“Let’s see. By pretending to be a stone?” asked Julia. Thomas shot her an angry look, then his face fell back to its attractive, easy expression.

“You haven’t forgotten the story, I see.”

“I haven’t forgotten anything, Thomas,” Julia said, and sat down. Gamache took it all in. The Finneys rarely spoke to each other, but when they did their words seemed laden, heavy with a meaning that escaped him.

Thomas hesitated, then turned back to Gamache who was longing for his bed, though mostly longing for this story to be over.

“It pretends to be a stone,” said Thomas, his eyes boring into Gamache. The large man stared back, suddenly aware there was a significance to what was being said. Something was being communicated to him. But what?

“In order to survive it must hide. Pretend to be something it isn’t,” said Thomas.

“It’s just a plant,” said Marianna. “It doesn’t do anything on purpose.”

“It’s cunning,” said Julia. “A survival instinct.”

“It’s just a plant,” repeated Marianna. “Don’t be foolish.”

Ingenious, thought Gamache. It doesn’t dare show itself for what it really is, for fear of being killed. What had Thomas just said?

Things aren’t as they seem. He was beginning to believe it.

FOUR

“I enjoyed this evening,” said Reine-Marie, slipping into the cool, crisp sheets beside her husband.

“So did I.” He took off his half-moon reading glasses and folded his book onto the bed. It was a warm evening. Their tiny back room had only one window, onto the kitchen garden, so there wasn’t much of a through draft, but the window was thrown open and the light cotton curtains were billowing slightly. The lamps on their bedside tables provided ponds of light and the rest was in darkness. It smelled of wood from the log walls and pine from the forest, and a hint of sweetness from the herb garden below.

“Four days and it’s our anniversary,” said Reine-Marie. “July first. Imagine, thirty-five years together. Were we so young?”

“I was. And innocent.”

“Poor boy. Did I scare you?”

“Maybe just a little. But I’m over it now.”

Reine-Marie leaned back on the pillow. “Can’t say I’m looking forward to meeting the missing Finneys tomorrow.”

“Spot and Claire. Spot must be a nickname.”

“Let’s hope.”

Picking up his book he tried to focus, but his eyes were growing heavy, flickering as he strained to keep them open. He gave up the fight, realizing it wasn’t one he could win or needed to. Kissing Reine-Marie, he burrowed into his pillow and fell asleep to the chorus of creatures outside and the scent of his wife beside him.

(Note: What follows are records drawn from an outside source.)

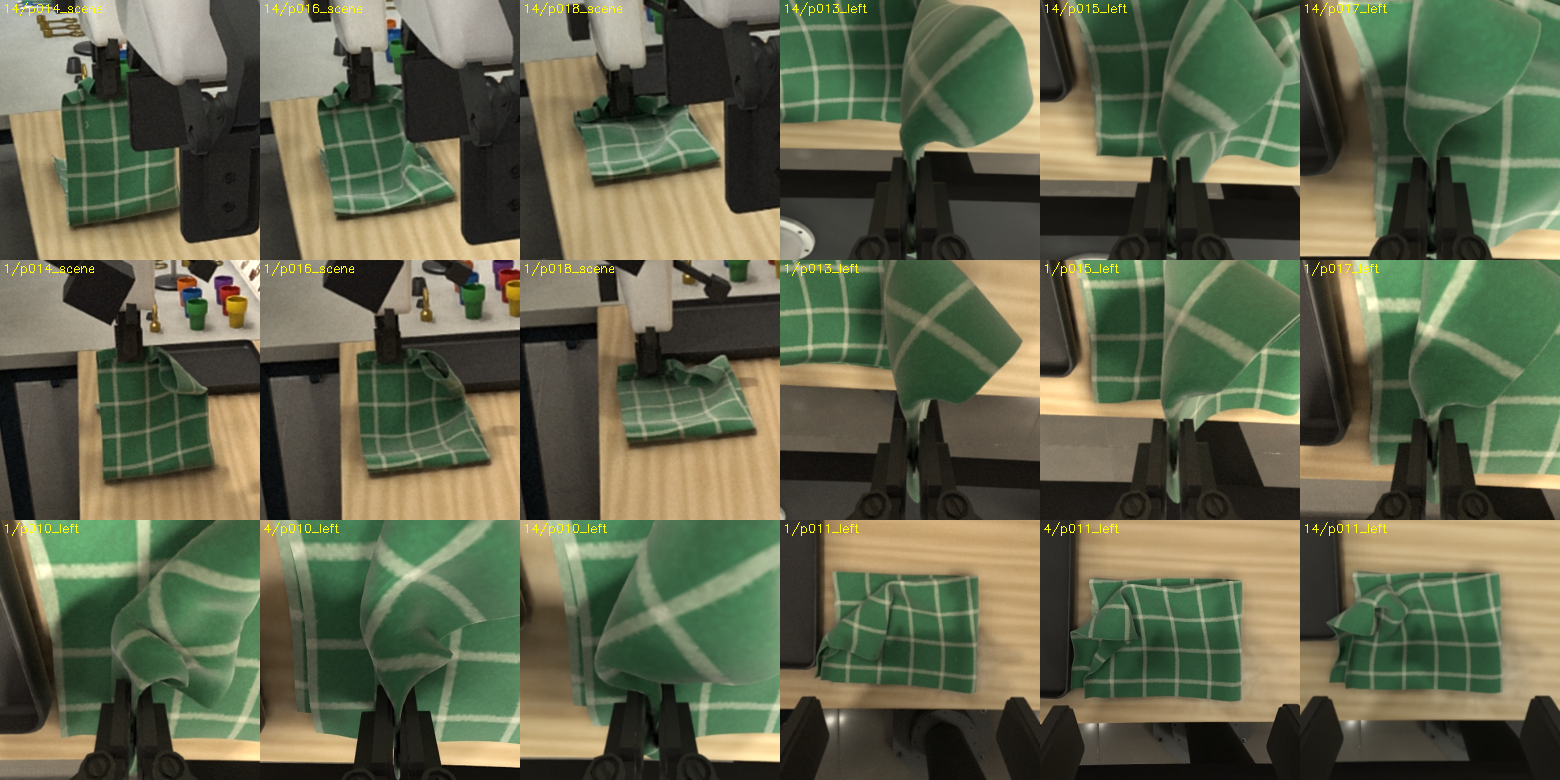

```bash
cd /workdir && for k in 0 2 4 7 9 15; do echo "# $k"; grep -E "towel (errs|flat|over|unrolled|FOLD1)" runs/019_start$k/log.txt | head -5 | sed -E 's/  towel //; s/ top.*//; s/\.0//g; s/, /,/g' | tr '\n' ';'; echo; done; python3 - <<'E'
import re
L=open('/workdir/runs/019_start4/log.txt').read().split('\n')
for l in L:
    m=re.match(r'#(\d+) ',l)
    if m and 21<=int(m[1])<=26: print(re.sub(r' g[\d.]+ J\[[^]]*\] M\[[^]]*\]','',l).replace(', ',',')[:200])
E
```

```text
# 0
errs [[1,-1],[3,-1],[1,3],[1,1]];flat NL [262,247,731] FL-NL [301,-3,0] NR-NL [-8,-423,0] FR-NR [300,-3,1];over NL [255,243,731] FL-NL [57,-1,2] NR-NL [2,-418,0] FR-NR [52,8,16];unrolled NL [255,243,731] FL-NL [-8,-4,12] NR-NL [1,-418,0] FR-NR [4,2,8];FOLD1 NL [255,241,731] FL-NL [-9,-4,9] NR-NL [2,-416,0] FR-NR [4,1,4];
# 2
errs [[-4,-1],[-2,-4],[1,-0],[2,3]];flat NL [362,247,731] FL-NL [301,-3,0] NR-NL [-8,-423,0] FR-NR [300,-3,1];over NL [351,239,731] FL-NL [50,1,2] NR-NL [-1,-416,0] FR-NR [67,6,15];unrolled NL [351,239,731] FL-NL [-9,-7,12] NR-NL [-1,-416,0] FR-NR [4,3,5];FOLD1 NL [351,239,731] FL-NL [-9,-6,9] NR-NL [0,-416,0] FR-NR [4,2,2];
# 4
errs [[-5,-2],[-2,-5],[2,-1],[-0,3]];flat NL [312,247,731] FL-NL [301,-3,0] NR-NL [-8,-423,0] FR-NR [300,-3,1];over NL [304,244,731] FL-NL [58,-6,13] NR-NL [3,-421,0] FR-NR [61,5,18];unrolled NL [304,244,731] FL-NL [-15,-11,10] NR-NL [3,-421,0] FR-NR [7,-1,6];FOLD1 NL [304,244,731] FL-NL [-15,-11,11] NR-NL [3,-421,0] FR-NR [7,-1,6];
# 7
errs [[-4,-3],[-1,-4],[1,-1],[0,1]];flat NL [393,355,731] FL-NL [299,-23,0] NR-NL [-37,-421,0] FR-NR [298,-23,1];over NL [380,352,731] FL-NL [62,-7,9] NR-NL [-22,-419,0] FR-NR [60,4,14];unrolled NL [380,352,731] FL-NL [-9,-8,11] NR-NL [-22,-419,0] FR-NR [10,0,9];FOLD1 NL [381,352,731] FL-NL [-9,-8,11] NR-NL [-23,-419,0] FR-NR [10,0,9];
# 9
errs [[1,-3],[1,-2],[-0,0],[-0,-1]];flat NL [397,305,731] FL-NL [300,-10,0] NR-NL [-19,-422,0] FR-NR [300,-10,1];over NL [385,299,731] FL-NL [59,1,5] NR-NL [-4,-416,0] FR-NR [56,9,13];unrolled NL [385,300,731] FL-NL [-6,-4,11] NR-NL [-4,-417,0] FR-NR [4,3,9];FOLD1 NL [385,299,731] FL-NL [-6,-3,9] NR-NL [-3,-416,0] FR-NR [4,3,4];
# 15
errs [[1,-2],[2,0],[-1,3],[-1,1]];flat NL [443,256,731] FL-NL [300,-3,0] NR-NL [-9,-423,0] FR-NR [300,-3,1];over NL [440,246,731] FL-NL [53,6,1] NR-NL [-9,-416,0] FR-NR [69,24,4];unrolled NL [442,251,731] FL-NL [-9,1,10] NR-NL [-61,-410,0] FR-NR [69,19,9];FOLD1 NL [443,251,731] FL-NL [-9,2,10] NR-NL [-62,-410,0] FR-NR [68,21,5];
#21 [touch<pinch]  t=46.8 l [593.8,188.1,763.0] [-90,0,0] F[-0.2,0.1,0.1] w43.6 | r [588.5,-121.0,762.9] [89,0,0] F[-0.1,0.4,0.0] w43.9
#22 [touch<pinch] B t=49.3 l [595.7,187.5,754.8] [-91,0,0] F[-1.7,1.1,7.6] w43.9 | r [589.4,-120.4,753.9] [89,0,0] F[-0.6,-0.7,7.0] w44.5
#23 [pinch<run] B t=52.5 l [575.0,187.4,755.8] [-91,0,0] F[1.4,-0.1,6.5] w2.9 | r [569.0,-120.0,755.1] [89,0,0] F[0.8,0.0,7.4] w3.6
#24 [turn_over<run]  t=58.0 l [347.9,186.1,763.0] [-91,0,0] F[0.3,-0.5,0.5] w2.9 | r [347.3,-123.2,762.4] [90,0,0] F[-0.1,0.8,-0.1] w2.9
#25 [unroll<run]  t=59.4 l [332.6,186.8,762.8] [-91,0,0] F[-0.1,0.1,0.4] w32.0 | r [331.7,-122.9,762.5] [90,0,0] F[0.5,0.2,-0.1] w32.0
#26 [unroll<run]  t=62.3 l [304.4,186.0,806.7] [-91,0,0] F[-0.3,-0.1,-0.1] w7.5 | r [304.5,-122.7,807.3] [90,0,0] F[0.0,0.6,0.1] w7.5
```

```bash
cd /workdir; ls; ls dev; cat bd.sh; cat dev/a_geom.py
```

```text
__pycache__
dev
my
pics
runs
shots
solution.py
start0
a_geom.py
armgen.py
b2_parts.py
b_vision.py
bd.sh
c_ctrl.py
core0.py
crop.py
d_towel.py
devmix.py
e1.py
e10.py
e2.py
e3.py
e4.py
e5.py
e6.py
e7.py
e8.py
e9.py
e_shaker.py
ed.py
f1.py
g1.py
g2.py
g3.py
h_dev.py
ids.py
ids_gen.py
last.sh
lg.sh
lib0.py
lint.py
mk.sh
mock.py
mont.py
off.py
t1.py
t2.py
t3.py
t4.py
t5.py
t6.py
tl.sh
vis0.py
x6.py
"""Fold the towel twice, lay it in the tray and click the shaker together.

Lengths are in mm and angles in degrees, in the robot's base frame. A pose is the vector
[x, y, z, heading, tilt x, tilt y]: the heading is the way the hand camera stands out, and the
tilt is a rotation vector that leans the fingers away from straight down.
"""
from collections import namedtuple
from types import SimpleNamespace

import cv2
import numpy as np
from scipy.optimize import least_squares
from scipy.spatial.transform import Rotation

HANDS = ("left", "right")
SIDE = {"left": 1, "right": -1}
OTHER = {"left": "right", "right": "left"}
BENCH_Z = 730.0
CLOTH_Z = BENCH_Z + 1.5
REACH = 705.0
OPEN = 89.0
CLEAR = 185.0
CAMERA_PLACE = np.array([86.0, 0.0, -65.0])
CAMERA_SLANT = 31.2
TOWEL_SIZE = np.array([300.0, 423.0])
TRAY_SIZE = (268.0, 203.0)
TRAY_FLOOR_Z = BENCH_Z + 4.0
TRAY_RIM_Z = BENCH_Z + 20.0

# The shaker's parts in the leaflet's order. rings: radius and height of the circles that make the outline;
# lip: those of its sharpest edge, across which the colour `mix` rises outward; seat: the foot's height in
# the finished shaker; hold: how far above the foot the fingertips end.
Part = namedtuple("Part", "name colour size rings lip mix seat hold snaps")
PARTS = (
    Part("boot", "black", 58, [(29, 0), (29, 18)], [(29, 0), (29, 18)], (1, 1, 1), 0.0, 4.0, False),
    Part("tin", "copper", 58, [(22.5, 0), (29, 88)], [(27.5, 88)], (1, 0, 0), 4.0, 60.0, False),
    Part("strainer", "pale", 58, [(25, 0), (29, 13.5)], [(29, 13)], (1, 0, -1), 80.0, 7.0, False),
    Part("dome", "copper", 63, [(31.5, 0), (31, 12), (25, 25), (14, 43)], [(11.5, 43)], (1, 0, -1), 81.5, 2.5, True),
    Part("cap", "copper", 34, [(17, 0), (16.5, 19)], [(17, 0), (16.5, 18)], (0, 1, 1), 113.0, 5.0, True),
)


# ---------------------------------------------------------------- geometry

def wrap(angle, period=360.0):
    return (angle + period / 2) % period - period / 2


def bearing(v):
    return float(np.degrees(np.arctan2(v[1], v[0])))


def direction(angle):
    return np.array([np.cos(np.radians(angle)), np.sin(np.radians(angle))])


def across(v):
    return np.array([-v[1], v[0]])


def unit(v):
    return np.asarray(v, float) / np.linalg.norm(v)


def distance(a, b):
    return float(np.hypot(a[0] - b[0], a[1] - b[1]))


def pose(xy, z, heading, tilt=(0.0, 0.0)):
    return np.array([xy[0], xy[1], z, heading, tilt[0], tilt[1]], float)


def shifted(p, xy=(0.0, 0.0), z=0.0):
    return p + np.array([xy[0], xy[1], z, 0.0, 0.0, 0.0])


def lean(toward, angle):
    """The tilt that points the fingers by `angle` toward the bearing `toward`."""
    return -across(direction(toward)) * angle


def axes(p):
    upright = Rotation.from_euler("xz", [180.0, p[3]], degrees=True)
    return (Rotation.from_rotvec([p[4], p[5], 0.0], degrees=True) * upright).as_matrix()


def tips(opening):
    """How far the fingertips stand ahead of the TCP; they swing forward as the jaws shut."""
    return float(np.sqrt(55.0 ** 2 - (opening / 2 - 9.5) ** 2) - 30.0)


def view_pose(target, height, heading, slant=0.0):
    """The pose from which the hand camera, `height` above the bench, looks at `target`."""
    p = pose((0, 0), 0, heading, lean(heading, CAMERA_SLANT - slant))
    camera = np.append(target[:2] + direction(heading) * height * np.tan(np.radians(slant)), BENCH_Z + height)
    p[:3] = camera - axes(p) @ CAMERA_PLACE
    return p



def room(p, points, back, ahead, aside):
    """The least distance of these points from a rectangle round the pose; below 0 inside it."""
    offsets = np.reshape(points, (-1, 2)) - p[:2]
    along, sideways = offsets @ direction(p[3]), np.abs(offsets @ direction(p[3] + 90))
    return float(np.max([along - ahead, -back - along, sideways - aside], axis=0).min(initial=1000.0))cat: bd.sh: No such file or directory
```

Pierre Patenaude stood at the door of the kitchen. It was clean and orderly, everything in its place. The glasses lined up, the silverware in its sleeves, the bone china carefully stacked with fine tissue between each plate. He’d learned that from his mother. She’d taught him that order was freedom. To live in chaos was to live in a prison. Order freed the mind for other things.

From his father he’d learned leadership. On rare days off school he’d been allowed to go to the office. He’d sat on his father’s lap, smelling cologne and tobacco, while his father made phone calls. Even as a child Pierre knew he was being groomed. Trimmed and shaped, buffed and burnished.

Would his father be disappointed in him? Being just a maître d’? But he thought not. His father had wanted only one thing for him. To be happy.

He turned out the light and walked through the empty dining room and into the garden to look once again at the marble cube.

Marianna unwrapped herself, veil after veil, humming. Every now and then she looked over to the single bed next to hers. Bean was either asleep or pretending to be.

“Bean?” she whispered. “Bean, kiss Mommy goodnight.”

The child was silent. Though the room itself wasn’t. Clocks filled almost every surface. Ticking clocks and digital clocks, electric clocks and wind-up ones. All set to go off at seven a.m. All moving toward that time, as they had every morning for months. There seemed to be more of them than ever.

Marianna wondered if it had gone too far. Whether she should do something. Surely it wasn’t normal for a ten-year-old to do this? What had started as one alarm clock a year ago had blossomed and spread like an invasive weed until Bean’s room at home was choked with them. The riot each morning was beyond belief. From her own bedroom she could hear her strange child clicking them all off, until the last tinny call to the day was silenced.